Il veut, pour satisfaire à sa délicatesse,

Que vous le sépariez d’avec ce qui le blesse ;

Que le mari ne soit que pour votre vertu ;

Et que de votre cœur, de bonté revêtu,

L’amant ait tout l’amour, et toute la tendresse.

ALCMÈNE

            Amphitryon, en vérité,

Vous vous moquez, de tenir ce langage :

Et j’aurais peur qu’on ne vous crût pas sage,

Si de quelqu’un vous étiez écouté.


Molière, Amphitryon, Acte I, scène III.

 

Questions

A.     Vocabulaire (2 points)

Étude des mots suivants :

inquiétude (v. 7), ardeurs (v. 17)

 

B.     Grammaire (8 points)

a. Étude des propositions subordonnées relatives figurant dans le texte. (5 points)

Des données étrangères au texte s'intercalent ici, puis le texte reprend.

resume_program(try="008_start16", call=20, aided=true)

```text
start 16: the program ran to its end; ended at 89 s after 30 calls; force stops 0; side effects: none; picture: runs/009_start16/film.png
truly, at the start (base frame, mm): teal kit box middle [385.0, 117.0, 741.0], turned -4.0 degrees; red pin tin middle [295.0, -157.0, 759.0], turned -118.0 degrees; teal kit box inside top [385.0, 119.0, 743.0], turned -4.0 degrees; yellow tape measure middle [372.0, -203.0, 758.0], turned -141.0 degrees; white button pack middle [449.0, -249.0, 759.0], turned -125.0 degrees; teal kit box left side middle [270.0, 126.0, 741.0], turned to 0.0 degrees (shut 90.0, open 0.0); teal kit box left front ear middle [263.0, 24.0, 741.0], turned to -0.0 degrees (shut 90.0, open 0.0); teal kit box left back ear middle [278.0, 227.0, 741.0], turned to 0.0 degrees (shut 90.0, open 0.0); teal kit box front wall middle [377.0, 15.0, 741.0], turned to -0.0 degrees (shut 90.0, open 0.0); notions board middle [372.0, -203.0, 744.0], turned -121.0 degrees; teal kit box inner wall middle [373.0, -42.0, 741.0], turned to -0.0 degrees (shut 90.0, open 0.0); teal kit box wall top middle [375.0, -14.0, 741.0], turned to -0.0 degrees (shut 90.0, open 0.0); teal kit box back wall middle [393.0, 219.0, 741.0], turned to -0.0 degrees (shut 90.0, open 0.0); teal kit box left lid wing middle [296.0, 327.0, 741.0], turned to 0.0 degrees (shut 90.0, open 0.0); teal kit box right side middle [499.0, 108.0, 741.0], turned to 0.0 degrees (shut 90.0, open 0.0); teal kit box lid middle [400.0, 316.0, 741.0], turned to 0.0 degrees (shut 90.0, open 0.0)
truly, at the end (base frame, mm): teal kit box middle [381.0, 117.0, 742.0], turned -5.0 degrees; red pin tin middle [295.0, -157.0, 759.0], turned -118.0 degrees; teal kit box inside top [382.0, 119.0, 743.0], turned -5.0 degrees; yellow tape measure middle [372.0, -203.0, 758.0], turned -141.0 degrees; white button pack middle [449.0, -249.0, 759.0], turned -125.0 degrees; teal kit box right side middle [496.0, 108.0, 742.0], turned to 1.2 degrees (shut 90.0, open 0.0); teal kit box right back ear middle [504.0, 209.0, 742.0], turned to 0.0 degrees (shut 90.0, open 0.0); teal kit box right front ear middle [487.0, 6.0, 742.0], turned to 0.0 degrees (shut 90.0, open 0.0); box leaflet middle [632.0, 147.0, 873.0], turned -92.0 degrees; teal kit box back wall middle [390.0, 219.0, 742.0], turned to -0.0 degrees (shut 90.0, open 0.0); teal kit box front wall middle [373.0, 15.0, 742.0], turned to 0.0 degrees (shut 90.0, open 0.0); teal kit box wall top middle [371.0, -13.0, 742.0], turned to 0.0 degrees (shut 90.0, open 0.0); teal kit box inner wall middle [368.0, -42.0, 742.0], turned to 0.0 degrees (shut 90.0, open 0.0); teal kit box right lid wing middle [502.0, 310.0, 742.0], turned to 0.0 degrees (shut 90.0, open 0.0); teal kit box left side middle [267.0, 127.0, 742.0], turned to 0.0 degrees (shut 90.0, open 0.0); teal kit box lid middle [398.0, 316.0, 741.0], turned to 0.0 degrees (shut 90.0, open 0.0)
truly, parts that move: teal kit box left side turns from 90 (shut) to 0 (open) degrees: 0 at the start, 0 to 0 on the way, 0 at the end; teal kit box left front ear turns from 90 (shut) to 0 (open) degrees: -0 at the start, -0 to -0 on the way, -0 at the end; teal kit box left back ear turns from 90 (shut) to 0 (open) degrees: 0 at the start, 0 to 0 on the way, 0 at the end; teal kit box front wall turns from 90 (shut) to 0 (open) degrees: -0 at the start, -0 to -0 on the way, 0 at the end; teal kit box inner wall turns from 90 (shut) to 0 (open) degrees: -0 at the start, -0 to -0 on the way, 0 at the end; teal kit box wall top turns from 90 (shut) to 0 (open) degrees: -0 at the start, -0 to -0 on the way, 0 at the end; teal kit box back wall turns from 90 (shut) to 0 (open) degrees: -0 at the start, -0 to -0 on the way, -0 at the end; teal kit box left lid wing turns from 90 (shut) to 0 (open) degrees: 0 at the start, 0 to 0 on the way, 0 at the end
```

b. Étude des formes verbales figurant dans les vers 30 et 31. (3 points)

 

C.     Stylistique (10 points)

Étude stylistique du texte.


Session 2000

 

Octave, jeune débauché au grand cœur, promet à son ami Coelio de s’entremettre pour lui auprès de la belle Marianne, mariée à un vieux barbon dont Octave est le cousin. Une relation ambiguë s’amorce entre la jeune femme, à la vertu grondeuse, et le porte-parole. Mais plustôt que d’en profiter, Octave cède à Coelio le rendez-vous nocturne que Marianne a fini par accorder…

 

Octave, seul. – Écris sur tes tablettes, Dieu juste, que cette nuit doit m’être comptée dans ton paradis. Est-ce bien vrai que tu as un paradis ? En vérité cette femme était belle et sa petite colère lui allait bien. D’où venait-elle ? C’est ce que j’ignore. Qu’importe comment la bille d’ivoire tombe sur le numéro que nous avons appelé ? Souffler une maîtresse à son ami, c’est une rouerie trop commune pour moi. Marianne ou toute autre, qu’est-ce que cela me fait ? La véritable affaire est de souper ; il est clair que Coelio est à jeun. Comme tu m’aurais détesté, Marianne, si je t’avais aimée ! comme tu m’aurais fermé ta porte ! comme ton bélître de mari t’aurait paru un Adonis, un Sylvain, en comparaison de moi ! Où est donc la raison de tout cela ? pourquoi la fumée de cette pipe va-t-elle à droite plutôt qu’à gauche ? Voilà la raison de tout. – Fou ! Trois fois fou à lier, celui qui calcule ses chances, qui met la raison de son côté ! La justice céleste tient une balance dans ses mains.  La balance est parfaitement juste, mais tous les poids sont creux. Dans l’un il y a une pistole, dans l’autre un soupir amoureux, dans celui-là une migraine, dans celui-ci il y a le temps qu’il fait, et toutes les actions humaines s’en vont de haut en bas, selon ces poids capricieux.

 

De Musset, Les Caprices de Marianne, Acte II, Scène 4.

 

Questions

1.      Lexicologie (2 points)

Étudier les mots ou groupes de mots suivants : un paradis, rouerie

 

2.      Grammaire (8 points)

a.       Étudier la forme et l’emploi des déterminants et des pronoms démonstratifs dans l’ensemble du texte (6 points)

b.      Expliquer l’emploi du morphème de dans la construction suivante : ton bélître de mari. (2 points)

 

3.      Stylistique (10 points)

Présenter un commentaire organisé des procédés stylistiques du texte.